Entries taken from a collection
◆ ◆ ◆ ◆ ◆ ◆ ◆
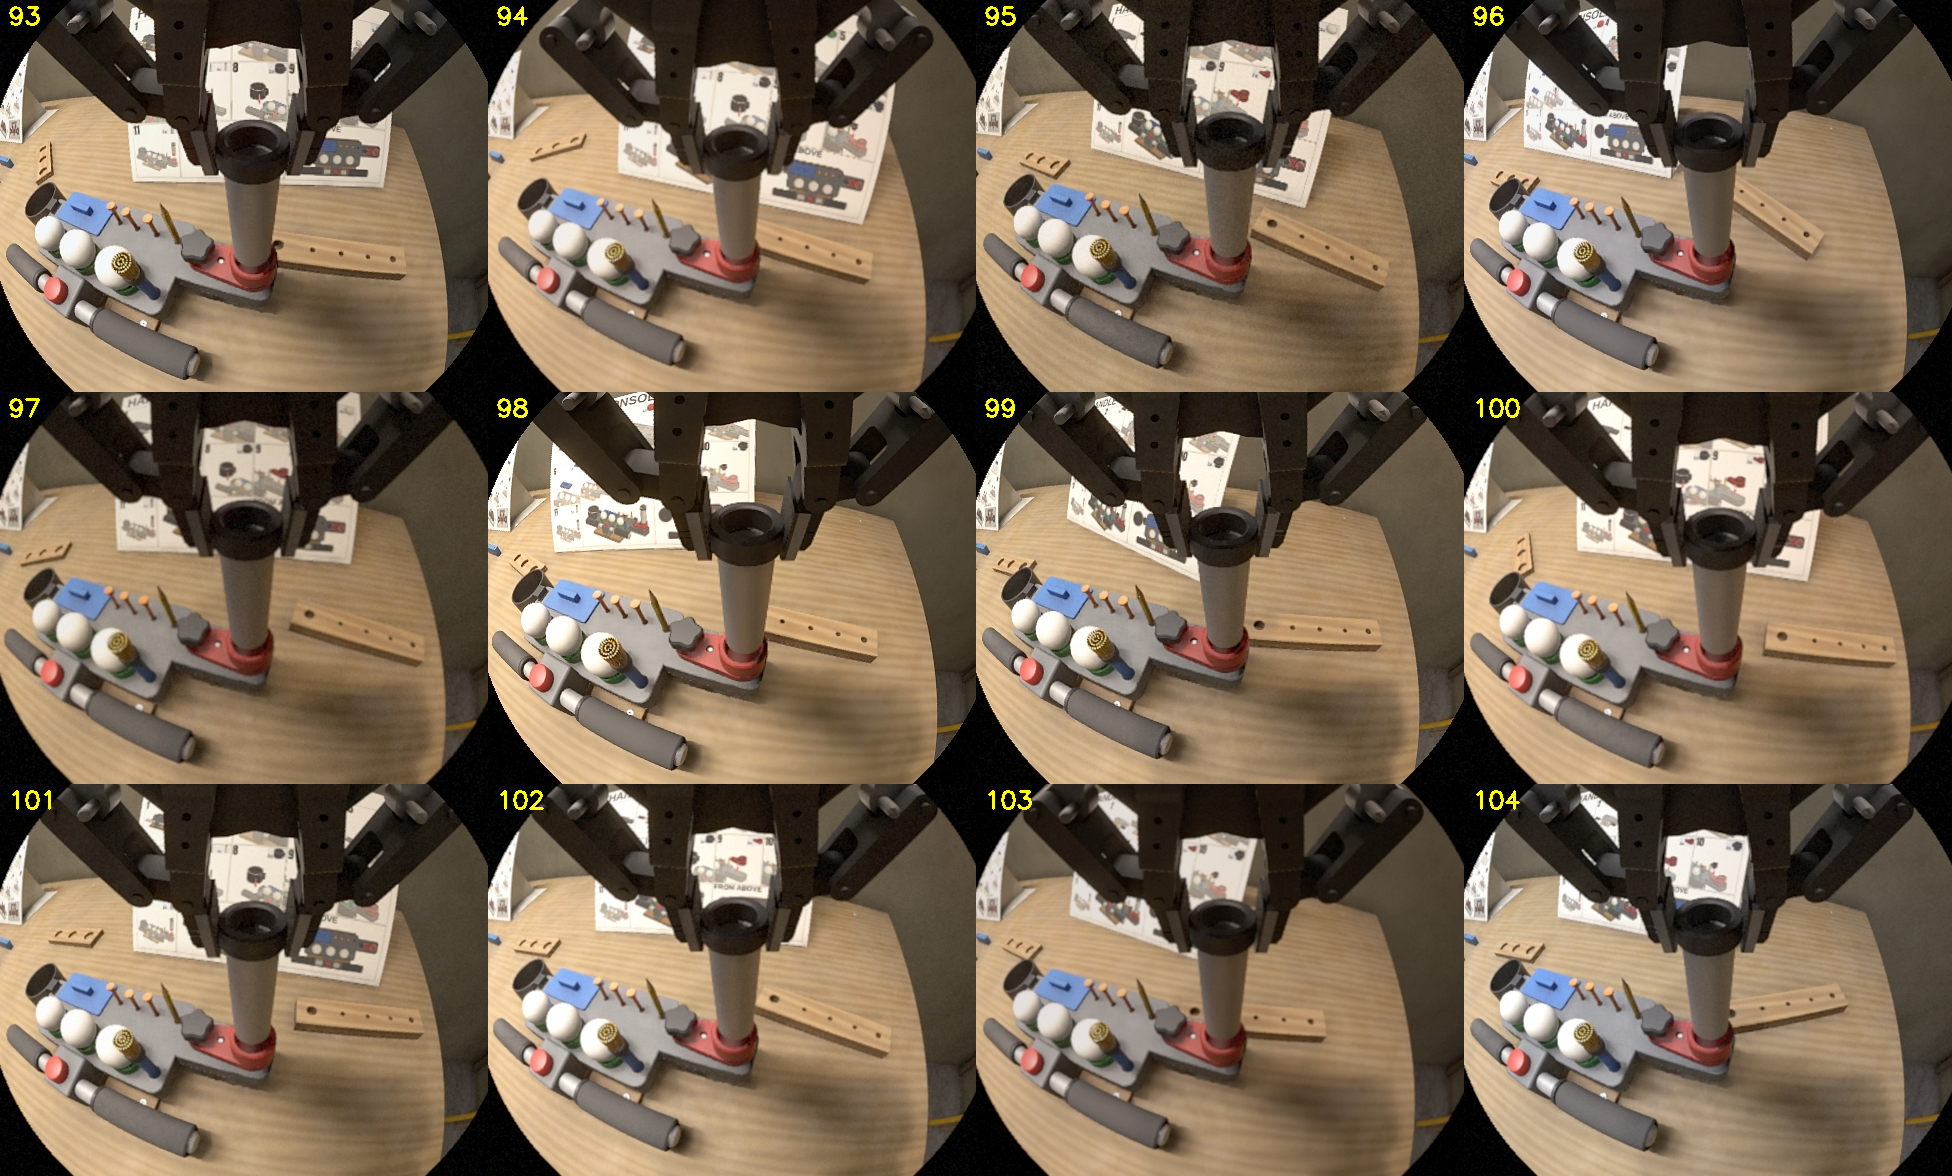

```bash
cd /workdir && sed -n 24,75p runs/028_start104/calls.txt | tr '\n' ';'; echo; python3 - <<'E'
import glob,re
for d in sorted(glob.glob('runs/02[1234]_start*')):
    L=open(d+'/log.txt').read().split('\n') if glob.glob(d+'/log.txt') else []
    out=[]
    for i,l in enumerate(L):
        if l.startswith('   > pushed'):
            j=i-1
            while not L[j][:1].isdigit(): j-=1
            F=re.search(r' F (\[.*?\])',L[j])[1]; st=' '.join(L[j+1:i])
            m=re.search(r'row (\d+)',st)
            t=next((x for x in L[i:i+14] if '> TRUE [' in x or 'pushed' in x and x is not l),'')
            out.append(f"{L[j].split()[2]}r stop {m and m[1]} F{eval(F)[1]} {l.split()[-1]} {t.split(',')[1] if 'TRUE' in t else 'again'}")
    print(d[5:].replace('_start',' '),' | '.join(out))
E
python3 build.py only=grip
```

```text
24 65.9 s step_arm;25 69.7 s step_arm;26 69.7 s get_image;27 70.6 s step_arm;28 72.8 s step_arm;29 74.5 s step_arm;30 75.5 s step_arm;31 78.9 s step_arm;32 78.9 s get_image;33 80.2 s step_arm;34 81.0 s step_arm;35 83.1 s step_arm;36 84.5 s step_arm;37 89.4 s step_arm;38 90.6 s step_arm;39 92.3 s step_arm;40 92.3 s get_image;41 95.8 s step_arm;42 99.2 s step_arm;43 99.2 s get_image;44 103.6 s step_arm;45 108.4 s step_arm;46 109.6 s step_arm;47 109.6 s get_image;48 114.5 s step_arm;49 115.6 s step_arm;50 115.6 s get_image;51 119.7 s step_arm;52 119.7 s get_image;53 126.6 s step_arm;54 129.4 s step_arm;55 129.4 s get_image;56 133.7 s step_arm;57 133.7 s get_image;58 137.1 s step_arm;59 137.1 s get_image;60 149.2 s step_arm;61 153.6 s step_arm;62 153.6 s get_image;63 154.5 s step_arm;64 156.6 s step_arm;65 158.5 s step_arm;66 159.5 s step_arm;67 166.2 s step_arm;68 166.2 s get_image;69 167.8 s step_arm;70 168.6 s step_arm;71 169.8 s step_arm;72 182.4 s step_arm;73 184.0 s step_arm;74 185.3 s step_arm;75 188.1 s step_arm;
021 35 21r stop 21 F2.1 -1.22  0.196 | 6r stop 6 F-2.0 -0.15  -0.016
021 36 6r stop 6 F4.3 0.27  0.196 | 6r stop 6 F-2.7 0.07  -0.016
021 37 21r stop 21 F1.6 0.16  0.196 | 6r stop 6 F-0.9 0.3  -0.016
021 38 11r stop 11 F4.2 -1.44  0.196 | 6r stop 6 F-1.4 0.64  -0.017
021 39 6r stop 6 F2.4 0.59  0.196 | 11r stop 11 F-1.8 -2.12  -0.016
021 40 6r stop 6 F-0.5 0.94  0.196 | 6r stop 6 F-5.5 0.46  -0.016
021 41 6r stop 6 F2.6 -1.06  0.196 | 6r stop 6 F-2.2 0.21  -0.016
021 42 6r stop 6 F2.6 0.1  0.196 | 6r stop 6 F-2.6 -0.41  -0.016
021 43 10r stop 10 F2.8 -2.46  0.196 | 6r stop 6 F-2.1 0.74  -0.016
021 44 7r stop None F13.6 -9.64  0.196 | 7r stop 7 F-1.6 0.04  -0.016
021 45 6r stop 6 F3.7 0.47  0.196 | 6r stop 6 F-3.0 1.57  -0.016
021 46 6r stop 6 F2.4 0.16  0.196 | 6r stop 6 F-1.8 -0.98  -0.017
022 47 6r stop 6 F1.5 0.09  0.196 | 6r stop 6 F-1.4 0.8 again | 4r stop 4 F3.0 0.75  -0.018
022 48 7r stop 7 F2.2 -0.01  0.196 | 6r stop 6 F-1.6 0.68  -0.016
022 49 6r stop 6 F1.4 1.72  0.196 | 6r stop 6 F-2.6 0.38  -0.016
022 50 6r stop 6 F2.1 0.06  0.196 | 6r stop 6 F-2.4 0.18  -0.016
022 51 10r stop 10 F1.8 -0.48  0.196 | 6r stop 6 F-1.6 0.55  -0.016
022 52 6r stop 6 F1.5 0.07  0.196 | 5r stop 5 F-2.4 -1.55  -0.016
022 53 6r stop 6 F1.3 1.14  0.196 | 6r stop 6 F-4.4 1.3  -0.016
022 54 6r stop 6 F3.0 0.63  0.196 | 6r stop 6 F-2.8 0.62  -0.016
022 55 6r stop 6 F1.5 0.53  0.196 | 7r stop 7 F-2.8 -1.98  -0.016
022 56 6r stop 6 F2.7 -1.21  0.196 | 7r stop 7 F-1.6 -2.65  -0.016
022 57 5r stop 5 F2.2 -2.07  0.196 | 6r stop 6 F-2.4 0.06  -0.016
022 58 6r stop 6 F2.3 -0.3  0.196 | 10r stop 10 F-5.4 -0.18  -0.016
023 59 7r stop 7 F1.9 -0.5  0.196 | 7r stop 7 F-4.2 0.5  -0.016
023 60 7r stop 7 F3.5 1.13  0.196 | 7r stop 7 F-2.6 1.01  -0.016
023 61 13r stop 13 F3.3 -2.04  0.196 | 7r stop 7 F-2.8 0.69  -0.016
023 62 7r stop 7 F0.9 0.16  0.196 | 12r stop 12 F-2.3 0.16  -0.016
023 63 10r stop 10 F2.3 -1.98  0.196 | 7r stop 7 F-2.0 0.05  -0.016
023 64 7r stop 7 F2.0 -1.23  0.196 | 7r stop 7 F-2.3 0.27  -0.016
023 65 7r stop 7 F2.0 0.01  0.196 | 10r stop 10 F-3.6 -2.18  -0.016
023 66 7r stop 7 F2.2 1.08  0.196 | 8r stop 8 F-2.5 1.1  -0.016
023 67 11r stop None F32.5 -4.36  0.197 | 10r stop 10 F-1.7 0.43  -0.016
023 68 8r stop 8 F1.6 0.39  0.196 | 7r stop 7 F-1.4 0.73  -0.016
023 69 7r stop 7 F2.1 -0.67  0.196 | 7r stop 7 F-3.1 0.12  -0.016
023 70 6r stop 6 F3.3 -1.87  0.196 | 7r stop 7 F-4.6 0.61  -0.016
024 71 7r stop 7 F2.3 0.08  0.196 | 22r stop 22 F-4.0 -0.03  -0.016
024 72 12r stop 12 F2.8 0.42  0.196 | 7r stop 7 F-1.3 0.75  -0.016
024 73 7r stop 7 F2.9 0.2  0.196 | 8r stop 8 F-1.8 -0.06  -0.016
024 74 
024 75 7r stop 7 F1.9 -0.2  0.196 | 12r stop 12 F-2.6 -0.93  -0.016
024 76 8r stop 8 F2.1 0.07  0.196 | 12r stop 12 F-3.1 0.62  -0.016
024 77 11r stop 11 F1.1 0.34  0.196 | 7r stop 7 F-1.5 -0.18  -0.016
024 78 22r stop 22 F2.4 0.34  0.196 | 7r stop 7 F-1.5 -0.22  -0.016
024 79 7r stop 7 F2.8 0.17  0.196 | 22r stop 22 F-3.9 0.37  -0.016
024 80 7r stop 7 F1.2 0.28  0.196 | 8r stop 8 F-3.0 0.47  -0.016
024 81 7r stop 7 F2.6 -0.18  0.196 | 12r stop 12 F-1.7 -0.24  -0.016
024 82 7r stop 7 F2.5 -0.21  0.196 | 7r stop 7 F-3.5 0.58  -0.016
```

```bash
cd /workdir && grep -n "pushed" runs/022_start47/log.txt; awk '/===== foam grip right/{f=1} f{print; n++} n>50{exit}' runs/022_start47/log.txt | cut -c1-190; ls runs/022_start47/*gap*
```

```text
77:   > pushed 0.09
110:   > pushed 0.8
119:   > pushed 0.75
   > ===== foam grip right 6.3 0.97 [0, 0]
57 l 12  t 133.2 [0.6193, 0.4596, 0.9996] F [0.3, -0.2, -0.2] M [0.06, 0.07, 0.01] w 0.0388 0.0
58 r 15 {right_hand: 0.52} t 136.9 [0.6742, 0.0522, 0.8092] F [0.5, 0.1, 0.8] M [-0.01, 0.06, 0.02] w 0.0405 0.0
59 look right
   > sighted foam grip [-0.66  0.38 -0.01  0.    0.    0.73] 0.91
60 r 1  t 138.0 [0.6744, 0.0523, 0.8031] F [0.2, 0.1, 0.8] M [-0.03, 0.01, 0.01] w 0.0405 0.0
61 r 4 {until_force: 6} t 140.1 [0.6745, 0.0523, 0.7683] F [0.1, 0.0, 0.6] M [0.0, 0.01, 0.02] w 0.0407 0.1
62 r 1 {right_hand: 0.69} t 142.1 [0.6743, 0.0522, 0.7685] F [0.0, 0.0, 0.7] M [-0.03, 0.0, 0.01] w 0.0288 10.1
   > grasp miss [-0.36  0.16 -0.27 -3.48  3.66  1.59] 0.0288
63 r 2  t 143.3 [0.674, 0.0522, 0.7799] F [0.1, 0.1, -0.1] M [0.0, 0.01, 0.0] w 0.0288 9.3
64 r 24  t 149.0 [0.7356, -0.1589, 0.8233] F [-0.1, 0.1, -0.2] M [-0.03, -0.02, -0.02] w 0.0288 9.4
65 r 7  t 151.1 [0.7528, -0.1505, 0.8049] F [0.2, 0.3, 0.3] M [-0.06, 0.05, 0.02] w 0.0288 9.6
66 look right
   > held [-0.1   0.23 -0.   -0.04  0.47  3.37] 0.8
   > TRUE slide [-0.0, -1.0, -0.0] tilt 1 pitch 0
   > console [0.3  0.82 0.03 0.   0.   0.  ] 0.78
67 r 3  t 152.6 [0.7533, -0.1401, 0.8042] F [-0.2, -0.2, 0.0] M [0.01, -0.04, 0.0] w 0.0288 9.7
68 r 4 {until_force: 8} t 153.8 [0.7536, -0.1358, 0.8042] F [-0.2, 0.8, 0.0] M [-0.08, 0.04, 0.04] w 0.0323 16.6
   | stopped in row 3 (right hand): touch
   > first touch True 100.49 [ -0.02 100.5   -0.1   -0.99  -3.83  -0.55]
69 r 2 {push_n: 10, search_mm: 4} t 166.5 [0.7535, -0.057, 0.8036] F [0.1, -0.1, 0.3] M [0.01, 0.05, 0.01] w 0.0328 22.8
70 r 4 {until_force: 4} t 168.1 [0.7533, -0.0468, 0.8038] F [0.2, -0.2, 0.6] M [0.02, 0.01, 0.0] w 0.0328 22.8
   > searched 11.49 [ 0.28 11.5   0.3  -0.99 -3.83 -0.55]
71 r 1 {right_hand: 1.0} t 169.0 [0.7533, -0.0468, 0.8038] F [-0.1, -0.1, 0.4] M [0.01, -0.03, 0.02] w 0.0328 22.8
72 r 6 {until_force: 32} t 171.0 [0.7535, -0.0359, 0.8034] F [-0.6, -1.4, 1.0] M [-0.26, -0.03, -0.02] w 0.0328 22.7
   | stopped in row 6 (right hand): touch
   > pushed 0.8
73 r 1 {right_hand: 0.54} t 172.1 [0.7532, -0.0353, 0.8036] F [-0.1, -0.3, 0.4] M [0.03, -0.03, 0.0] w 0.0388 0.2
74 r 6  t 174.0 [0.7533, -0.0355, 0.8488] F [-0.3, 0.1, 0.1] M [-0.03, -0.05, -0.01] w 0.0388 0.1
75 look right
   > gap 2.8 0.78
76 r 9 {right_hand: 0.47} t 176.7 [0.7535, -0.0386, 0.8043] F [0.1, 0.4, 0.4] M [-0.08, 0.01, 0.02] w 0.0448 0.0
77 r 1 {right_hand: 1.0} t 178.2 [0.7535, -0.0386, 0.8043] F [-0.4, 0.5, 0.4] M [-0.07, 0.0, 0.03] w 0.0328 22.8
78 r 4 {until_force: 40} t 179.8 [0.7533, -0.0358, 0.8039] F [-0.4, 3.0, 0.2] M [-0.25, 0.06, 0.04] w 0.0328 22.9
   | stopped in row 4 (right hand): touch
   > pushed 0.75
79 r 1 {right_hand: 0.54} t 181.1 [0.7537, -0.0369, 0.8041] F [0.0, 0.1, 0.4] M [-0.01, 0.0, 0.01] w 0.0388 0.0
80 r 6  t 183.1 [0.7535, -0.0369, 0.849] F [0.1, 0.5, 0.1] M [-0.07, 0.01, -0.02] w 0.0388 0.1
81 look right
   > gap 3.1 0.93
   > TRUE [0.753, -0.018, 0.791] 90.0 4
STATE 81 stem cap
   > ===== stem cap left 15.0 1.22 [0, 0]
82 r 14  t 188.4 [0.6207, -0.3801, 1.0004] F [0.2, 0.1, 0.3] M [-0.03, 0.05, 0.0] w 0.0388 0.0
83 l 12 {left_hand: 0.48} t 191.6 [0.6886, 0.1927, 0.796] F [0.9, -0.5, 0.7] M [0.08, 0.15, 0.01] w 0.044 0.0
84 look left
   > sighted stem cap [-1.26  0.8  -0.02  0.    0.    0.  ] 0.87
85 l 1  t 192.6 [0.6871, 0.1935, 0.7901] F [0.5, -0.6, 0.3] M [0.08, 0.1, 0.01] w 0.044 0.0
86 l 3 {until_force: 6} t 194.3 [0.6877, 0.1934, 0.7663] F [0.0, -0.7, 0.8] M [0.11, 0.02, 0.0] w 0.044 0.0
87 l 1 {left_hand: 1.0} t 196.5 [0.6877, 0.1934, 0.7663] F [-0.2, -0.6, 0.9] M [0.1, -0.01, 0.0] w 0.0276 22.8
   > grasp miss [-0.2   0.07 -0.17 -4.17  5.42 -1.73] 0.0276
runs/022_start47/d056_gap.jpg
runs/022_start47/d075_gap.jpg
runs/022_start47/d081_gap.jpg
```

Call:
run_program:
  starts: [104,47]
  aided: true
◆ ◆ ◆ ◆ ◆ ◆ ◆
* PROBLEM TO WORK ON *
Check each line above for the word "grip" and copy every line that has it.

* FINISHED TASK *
python3 build.py only=grip
cd /workdir && grep -n "pushed" runs/022_start47/log.txt; awk '/===== foam grip right/{f=1} f{print; n++} n>50{exit}' runs/022_start47/log.txt | cut -c1-190; ls runs/022_start47/*gap*
   > ===== foam grip right 6.3 0.97 [0, 0]
   > sighted foam grip [-0.66  0.38 -0.01  0.    0.    0.73] 0.91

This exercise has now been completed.